Using methadone as a drug replacement for heroin addiction is common and is not a new practice. Many opiate addicts attend methadone clinics subsidized by the government to help them overcome their addiction. These programs provide clear benefits, two of which are lower incidences of drug-related crimes and reduced cases of diseases transmitted via shared needles. However, getting off methadone is an equally uphill task for addicts.
Methadone is an opioid, and its actions resemble those of the opiates it replaces. Therefore, patients can develop tolerance and addiction to it too. Increasingly, experts are becoming concerned by how difficult it is for patients to kick methadone addiction. Methadone addiction has often been described as a prison.
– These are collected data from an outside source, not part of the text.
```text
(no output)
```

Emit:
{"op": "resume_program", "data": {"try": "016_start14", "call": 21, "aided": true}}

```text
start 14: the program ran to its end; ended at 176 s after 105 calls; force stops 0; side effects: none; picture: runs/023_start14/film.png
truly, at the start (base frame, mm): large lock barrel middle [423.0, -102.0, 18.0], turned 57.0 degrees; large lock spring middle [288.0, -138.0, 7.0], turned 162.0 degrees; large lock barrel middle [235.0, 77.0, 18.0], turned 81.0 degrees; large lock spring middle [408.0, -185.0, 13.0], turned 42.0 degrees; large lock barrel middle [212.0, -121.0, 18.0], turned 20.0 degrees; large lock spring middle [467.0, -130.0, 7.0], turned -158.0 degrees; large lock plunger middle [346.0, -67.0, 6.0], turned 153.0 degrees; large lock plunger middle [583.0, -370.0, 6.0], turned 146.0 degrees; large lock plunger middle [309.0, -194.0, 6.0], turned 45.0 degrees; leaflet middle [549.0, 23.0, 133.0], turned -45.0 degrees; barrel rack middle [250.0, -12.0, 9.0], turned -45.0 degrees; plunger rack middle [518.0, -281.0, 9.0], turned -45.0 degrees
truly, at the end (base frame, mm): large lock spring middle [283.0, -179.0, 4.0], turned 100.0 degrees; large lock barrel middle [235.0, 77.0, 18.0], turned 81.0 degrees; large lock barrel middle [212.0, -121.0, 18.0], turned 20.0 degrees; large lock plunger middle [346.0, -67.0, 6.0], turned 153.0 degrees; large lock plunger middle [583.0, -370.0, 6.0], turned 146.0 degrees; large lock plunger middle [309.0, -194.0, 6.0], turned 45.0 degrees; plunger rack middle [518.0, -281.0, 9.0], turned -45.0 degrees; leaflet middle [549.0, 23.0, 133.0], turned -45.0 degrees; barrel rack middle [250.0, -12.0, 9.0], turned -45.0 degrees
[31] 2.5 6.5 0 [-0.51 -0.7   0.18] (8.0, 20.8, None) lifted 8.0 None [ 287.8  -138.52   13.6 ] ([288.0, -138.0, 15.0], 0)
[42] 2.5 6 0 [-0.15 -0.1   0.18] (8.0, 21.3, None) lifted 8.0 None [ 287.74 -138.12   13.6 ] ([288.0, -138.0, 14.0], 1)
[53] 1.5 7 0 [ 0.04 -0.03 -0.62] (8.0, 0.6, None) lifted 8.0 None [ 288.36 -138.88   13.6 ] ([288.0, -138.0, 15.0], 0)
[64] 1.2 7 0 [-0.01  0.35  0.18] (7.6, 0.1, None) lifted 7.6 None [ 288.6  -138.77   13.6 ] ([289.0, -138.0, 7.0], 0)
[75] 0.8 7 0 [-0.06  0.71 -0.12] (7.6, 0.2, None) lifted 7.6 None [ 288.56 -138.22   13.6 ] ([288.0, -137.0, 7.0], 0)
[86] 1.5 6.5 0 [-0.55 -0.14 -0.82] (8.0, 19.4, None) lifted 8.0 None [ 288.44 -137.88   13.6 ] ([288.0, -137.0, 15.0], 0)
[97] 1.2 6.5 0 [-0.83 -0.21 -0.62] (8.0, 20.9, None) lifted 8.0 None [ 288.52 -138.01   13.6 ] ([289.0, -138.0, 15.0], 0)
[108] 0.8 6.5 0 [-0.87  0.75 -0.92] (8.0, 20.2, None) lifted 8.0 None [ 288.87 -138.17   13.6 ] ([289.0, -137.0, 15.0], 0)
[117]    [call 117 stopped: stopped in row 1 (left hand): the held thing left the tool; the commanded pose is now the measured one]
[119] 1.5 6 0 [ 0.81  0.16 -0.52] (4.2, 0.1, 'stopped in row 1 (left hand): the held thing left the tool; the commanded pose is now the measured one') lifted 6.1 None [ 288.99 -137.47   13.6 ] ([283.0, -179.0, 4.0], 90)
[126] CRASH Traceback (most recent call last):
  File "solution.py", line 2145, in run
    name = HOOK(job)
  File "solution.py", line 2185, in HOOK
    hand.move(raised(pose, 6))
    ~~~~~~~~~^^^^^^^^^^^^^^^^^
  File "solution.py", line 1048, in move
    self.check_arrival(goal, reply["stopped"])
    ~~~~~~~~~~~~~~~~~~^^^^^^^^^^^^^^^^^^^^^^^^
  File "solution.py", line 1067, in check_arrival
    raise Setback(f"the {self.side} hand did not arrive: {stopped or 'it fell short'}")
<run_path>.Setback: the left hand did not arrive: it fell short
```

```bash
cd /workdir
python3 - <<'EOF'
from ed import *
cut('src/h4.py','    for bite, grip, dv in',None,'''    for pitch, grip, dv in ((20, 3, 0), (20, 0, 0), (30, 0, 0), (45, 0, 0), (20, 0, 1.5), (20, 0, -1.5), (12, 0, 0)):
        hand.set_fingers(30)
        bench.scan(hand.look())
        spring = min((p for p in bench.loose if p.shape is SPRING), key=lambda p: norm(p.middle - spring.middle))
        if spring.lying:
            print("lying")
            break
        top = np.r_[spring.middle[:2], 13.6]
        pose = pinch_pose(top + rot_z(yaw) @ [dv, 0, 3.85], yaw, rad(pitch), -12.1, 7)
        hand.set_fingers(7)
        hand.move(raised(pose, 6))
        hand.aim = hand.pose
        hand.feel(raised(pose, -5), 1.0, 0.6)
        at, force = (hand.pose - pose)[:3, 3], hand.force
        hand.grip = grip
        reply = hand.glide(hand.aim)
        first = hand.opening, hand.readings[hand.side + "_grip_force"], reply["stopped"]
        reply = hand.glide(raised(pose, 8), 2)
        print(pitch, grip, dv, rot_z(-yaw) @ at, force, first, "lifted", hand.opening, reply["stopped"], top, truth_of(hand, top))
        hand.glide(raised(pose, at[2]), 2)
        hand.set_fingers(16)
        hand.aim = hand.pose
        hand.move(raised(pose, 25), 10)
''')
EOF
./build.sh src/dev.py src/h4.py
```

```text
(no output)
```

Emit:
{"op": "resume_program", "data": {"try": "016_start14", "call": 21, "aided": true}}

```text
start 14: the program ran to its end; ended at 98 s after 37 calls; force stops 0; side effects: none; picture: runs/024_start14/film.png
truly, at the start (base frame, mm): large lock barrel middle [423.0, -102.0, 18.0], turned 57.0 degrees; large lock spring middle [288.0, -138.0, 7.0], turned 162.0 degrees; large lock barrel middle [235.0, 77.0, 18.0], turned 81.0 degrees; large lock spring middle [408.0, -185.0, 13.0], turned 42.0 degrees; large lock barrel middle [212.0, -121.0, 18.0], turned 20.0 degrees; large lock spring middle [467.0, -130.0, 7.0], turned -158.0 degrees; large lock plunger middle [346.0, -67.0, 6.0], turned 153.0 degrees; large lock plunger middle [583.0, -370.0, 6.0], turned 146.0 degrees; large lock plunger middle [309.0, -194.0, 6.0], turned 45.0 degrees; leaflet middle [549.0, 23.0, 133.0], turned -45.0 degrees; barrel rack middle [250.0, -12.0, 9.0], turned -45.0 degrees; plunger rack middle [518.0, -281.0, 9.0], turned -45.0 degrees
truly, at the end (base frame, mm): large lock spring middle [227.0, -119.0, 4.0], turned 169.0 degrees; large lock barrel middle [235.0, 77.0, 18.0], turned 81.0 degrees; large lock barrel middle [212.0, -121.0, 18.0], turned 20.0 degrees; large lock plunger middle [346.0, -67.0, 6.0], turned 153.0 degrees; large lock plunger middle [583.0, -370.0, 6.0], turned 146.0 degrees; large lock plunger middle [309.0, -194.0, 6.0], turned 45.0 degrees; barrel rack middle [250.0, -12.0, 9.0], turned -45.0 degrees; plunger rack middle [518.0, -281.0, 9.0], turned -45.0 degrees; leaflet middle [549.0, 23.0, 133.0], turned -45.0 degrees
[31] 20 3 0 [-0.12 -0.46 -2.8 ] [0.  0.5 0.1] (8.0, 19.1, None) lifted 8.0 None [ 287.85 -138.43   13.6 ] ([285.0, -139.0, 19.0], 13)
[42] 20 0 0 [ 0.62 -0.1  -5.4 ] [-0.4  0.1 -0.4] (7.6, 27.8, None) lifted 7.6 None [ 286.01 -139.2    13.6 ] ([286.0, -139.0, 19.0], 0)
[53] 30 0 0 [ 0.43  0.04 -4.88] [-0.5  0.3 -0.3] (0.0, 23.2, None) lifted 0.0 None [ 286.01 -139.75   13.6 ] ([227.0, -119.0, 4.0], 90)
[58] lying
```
Even though methadone has been used as a drug replacement for heroin and other opiates for more than 40 years, the long-term use of this opioid is clearly a case of trading one addiction for another. While it is easy to get into a methadone maintenance treatment program to kick your heroin addiction, it is quite difficult to find a clinic that can help you kick your methadone addiction. Therefore, methadone addiction is becoming a bigger problem than opiate addiction. In some countries, methadone replacement for opiate addiction is not approved, and some experts are advocating that no treatment for heroin addiction is about as good as the methadone option.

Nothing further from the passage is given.